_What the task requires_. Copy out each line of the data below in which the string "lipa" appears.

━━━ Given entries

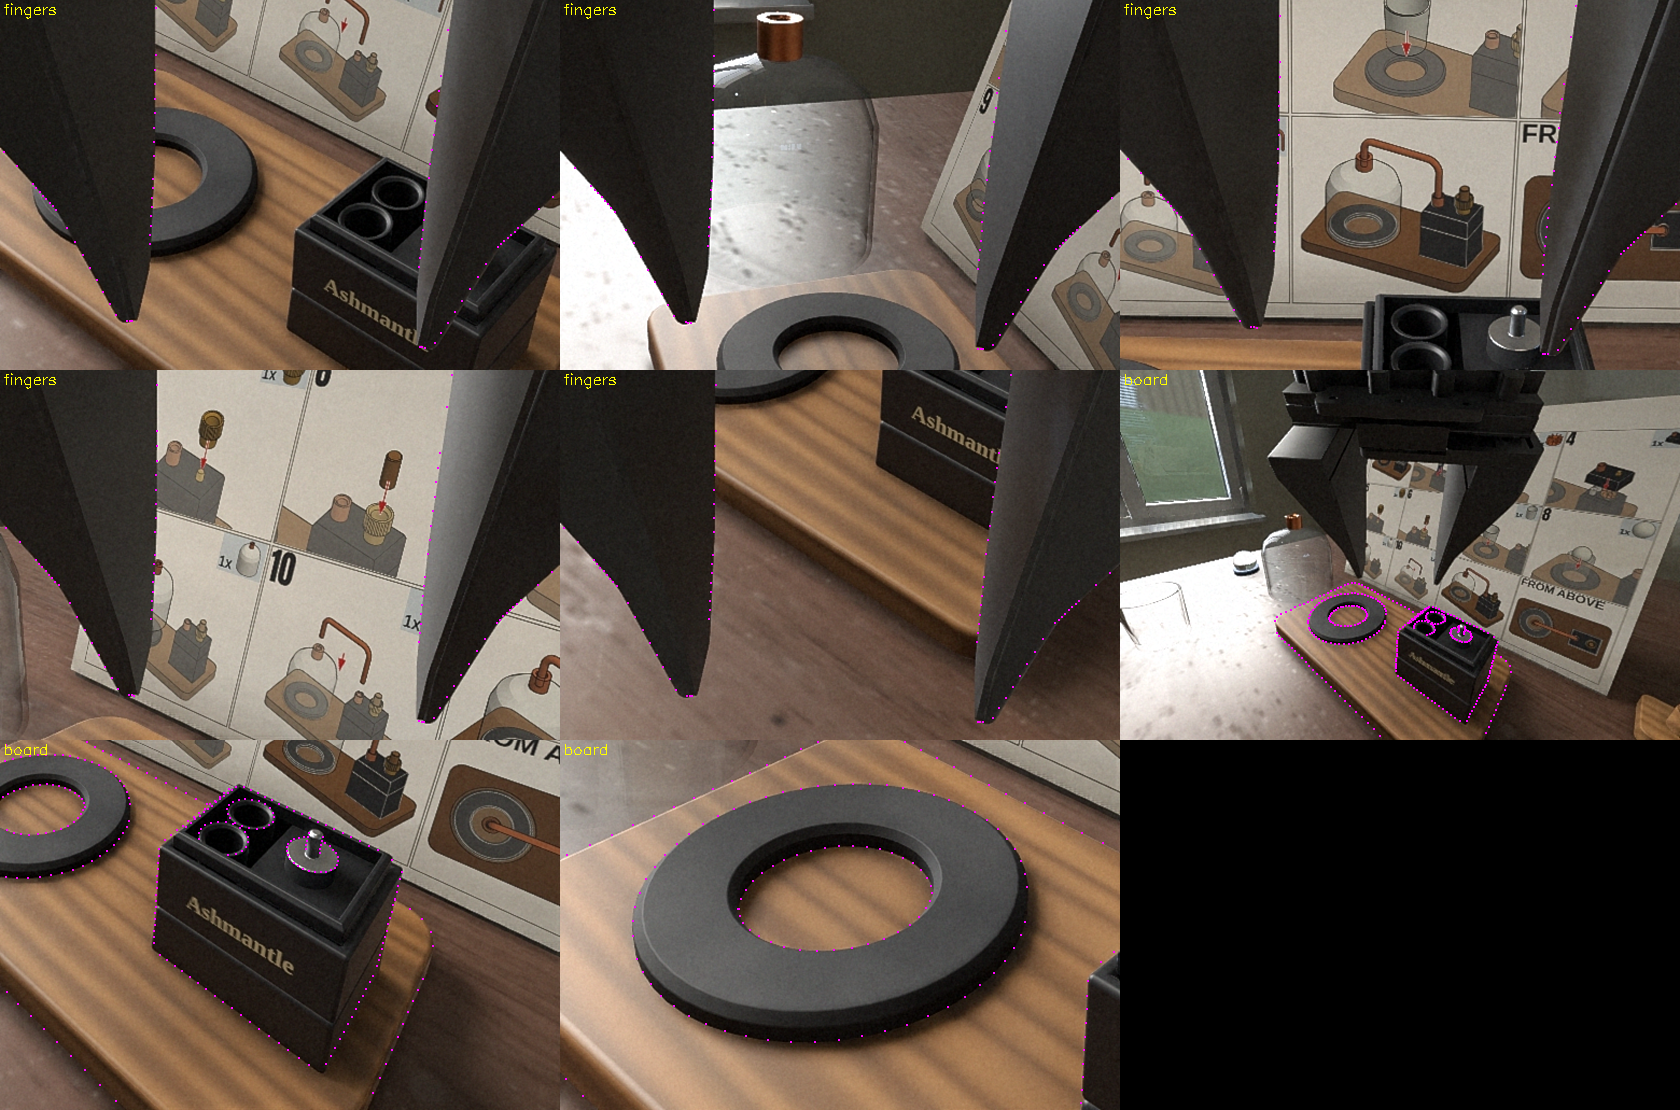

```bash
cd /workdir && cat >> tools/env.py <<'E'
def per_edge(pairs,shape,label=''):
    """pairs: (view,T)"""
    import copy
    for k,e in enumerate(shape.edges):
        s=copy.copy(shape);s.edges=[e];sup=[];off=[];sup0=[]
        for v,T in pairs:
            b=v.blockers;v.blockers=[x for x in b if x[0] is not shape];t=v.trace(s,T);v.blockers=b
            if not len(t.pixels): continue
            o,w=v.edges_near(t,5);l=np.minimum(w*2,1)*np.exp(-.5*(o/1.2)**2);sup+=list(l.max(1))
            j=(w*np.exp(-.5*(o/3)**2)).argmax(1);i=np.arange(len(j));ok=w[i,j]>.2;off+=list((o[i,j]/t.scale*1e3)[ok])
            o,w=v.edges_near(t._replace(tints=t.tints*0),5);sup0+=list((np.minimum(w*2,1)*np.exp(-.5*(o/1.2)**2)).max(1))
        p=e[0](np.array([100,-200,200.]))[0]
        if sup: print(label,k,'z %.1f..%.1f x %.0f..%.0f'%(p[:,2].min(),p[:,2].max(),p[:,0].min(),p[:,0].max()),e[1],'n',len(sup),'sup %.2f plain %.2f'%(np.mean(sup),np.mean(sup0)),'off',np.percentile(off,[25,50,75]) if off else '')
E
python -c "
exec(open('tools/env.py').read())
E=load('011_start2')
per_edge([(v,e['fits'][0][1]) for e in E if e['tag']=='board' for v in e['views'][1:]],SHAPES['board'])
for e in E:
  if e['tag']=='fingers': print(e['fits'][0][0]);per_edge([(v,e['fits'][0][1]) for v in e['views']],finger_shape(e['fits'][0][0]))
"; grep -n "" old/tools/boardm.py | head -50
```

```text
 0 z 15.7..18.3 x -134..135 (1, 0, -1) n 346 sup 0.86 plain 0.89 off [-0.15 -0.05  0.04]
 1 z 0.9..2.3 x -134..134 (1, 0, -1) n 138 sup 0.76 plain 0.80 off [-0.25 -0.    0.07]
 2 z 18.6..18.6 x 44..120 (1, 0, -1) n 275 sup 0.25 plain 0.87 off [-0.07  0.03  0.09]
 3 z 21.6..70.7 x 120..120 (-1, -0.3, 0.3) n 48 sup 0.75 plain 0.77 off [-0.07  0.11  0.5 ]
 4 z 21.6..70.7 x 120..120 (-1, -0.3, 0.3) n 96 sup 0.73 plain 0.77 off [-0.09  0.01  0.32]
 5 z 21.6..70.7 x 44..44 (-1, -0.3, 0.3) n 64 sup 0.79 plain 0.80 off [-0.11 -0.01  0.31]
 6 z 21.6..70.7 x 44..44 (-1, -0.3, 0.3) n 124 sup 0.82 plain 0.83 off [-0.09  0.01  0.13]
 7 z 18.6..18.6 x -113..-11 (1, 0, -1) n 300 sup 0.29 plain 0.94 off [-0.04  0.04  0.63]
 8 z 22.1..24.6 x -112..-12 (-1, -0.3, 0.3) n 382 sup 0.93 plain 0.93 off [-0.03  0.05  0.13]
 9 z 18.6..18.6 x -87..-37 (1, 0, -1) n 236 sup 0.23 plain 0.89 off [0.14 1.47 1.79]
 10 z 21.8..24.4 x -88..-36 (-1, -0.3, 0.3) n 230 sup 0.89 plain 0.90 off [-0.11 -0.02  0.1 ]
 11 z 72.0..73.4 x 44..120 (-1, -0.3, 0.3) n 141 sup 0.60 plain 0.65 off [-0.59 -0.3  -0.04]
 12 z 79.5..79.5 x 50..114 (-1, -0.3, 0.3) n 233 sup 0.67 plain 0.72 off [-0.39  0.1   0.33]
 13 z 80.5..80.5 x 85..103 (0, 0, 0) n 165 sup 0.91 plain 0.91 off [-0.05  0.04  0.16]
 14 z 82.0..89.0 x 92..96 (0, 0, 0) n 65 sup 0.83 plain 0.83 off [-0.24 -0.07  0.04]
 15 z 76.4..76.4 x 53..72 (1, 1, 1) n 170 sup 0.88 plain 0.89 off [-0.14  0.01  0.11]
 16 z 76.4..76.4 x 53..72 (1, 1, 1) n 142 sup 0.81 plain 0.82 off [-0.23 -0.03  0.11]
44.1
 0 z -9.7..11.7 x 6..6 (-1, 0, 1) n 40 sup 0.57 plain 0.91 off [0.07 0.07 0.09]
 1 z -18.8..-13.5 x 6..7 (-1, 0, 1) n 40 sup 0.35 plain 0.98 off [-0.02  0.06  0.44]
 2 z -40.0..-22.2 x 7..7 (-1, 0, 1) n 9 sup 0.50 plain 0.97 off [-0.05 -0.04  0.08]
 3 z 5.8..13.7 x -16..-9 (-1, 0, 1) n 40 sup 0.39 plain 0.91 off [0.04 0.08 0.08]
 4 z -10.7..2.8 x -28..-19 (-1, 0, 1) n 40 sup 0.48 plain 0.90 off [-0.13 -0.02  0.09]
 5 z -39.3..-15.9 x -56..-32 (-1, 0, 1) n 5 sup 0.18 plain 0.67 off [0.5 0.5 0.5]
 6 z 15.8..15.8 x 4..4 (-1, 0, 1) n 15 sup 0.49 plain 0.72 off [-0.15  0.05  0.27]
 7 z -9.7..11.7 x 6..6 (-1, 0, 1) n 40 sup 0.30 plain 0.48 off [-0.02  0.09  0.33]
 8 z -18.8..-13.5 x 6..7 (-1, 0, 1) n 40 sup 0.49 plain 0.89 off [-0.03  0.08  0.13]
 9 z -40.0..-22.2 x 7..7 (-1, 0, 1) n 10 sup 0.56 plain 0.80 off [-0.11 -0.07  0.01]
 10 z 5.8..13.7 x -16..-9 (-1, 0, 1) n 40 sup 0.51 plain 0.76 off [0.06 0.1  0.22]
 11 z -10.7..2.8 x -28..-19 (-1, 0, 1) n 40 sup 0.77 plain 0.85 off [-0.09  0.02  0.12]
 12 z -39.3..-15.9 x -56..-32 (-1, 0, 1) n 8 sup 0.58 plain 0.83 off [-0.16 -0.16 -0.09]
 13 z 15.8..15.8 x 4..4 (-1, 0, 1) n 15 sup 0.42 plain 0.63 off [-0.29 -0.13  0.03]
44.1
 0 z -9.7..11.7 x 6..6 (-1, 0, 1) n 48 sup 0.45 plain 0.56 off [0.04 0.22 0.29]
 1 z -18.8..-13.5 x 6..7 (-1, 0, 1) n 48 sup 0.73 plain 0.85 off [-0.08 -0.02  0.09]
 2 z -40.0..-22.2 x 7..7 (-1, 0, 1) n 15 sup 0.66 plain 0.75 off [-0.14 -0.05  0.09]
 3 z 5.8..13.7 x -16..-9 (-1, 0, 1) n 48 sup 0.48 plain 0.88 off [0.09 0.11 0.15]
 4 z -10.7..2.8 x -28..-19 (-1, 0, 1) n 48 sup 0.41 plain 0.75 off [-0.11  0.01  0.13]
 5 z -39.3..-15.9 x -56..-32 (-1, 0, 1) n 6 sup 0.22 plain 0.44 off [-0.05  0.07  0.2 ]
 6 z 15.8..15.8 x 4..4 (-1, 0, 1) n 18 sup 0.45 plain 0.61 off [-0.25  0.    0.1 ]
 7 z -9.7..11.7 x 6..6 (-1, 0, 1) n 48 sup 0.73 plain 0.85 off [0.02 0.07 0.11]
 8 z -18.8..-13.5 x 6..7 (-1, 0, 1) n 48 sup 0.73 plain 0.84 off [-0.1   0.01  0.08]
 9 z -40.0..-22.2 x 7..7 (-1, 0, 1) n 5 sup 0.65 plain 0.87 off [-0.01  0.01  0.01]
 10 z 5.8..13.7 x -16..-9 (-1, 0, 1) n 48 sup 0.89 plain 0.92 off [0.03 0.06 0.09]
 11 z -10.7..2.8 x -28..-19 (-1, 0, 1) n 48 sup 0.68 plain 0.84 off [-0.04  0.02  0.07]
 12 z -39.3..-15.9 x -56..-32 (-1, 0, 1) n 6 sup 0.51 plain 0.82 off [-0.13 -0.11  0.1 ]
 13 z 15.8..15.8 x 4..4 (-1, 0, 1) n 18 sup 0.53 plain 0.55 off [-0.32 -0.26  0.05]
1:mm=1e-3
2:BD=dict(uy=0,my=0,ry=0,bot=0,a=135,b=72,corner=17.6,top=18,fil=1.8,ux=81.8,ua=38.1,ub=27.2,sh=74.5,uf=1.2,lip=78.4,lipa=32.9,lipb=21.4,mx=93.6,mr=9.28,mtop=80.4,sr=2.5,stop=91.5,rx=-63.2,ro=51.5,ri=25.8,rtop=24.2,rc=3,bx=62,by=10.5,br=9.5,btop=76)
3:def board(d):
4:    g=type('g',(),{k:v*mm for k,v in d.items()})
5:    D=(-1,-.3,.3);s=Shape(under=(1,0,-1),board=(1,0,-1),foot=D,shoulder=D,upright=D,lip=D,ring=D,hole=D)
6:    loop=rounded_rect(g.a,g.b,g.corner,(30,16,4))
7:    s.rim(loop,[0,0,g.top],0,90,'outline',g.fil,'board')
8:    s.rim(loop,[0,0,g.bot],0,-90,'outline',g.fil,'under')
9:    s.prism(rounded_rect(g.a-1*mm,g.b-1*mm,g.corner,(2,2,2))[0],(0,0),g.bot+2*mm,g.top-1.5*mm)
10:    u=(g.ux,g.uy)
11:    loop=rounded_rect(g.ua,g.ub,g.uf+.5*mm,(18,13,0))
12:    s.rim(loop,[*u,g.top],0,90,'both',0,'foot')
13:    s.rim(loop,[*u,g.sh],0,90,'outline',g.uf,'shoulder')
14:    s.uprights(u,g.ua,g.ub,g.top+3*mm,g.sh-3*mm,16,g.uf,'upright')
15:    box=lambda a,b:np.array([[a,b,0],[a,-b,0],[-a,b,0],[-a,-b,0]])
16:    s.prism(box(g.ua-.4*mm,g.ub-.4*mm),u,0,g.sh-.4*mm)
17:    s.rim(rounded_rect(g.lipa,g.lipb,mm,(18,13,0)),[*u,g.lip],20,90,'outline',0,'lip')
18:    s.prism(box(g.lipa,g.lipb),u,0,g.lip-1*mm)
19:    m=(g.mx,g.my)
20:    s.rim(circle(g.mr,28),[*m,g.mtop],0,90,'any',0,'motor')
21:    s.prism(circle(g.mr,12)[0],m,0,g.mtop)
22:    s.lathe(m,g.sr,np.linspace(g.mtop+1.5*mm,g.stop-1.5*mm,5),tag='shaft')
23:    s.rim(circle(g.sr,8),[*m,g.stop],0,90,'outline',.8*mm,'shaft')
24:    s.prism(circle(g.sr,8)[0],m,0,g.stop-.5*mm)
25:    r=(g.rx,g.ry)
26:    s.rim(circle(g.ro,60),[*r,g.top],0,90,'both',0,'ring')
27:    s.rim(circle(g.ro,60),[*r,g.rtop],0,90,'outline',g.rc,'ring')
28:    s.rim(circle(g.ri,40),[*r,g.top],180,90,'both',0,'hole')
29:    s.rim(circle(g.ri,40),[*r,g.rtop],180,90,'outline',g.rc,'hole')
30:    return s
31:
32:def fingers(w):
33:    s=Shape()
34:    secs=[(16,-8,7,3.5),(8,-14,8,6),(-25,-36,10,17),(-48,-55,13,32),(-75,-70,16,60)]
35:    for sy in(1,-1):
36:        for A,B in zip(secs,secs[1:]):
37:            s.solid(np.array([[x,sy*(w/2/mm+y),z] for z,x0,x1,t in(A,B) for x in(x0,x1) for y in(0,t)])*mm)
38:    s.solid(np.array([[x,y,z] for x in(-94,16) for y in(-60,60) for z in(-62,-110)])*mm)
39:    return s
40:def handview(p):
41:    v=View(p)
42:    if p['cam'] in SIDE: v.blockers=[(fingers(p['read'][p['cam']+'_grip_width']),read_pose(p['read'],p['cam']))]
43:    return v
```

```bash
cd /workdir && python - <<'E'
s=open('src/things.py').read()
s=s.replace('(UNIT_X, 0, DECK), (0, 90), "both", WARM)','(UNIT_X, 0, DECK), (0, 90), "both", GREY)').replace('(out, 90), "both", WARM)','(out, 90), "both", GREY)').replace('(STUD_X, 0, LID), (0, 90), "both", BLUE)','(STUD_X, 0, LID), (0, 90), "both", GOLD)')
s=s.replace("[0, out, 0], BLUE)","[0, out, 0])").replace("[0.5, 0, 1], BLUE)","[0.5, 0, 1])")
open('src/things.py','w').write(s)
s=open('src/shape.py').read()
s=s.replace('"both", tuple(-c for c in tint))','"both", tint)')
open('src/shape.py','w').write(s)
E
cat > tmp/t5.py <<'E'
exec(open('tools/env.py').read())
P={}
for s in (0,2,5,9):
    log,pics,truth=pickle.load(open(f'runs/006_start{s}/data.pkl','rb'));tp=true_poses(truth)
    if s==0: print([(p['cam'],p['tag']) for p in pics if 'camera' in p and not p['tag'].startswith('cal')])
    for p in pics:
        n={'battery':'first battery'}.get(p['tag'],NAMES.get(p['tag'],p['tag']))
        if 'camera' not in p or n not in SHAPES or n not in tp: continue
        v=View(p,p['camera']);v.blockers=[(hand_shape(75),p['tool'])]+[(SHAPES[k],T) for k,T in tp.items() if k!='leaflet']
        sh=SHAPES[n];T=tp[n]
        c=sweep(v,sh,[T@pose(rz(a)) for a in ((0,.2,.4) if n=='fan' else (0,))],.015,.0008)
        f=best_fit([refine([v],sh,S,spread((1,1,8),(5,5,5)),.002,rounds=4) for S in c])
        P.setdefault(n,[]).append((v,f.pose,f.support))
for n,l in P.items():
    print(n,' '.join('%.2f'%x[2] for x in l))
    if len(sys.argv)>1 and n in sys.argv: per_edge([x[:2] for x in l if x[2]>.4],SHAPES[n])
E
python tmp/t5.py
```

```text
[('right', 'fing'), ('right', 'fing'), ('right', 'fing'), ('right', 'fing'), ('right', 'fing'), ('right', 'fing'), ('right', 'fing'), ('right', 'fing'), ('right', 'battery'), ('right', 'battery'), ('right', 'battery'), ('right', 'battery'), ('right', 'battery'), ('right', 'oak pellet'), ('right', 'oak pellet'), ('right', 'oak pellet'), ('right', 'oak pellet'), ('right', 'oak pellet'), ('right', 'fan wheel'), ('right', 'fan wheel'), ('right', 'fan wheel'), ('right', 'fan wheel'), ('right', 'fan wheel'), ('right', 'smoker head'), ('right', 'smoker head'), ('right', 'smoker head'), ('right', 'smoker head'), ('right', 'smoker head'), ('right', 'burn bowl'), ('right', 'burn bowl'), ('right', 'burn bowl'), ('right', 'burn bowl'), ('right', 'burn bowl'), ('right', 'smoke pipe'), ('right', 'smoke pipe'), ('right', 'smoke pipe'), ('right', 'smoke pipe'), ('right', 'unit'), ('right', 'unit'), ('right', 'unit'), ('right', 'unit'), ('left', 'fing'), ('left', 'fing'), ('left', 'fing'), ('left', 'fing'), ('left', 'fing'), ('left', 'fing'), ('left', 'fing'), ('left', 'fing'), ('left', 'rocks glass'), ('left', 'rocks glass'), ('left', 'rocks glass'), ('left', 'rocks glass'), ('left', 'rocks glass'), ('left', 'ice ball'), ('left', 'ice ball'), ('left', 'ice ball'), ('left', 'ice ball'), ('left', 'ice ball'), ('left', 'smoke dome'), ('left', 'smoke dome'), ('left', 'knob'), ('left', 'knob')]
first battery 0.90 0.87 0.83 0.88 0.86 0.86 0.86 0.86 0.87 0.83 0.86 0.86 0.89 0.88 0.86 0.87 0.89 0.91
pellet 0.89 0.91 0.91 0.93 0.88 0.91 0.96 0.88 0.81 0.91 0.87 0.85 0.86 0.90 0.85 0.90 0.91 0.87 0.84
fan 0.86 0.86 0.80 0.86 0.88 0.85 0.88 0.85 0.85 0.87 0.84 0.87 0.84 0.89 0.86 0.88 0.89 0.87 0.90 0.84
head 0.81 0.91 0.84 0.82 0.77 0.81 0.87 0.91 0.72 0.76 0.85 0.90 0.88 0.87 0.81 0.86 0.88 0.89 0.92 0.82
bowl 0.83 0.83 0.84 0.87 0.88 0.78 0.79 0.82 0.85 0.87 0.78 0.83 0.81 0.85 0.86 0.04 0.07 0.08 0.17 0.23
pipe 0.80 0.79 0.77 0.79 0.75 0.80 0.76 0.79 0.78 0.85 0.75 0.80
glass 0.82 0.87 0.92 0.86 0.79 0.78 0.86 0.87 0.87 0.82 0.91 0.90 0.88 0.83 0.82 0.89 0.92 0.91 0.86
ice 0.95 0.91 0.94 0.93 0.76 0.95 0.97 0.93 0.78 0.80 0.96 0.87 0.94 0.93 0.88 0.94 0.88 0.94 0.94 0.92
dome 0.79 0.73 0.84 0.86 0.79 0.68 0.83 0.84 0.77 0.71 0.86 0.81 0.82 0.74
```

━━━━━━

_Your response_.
2:BD=dict(uy=0,my=0,ry=0,bot=0,a=135,b=72,corner=17.6,top=18,fil=1.8,ux=81.8,ua=38.1,ub=27.2,sh=74.5,uf=1.2,lip=78.4,lipa=32.9,lipb=21.4,mx=93.6,mr=9.28,mtop=80.4,sr=2.5,stop=91.5,rx=-63.2,ro=51.5,ri=25.8,rtop=24.2,rc=3,bx=62,by=10.5,br=9.5,btop=76)
17:    s.rim(rounded_rect(g.lipa,g.lipb,mm,(18,13,0)),[*u,g.lip],20,90,'outline',0,'lip')
18:    s.prism(box(g.lipa,g.lipb),u,0,g.lip-1*mm)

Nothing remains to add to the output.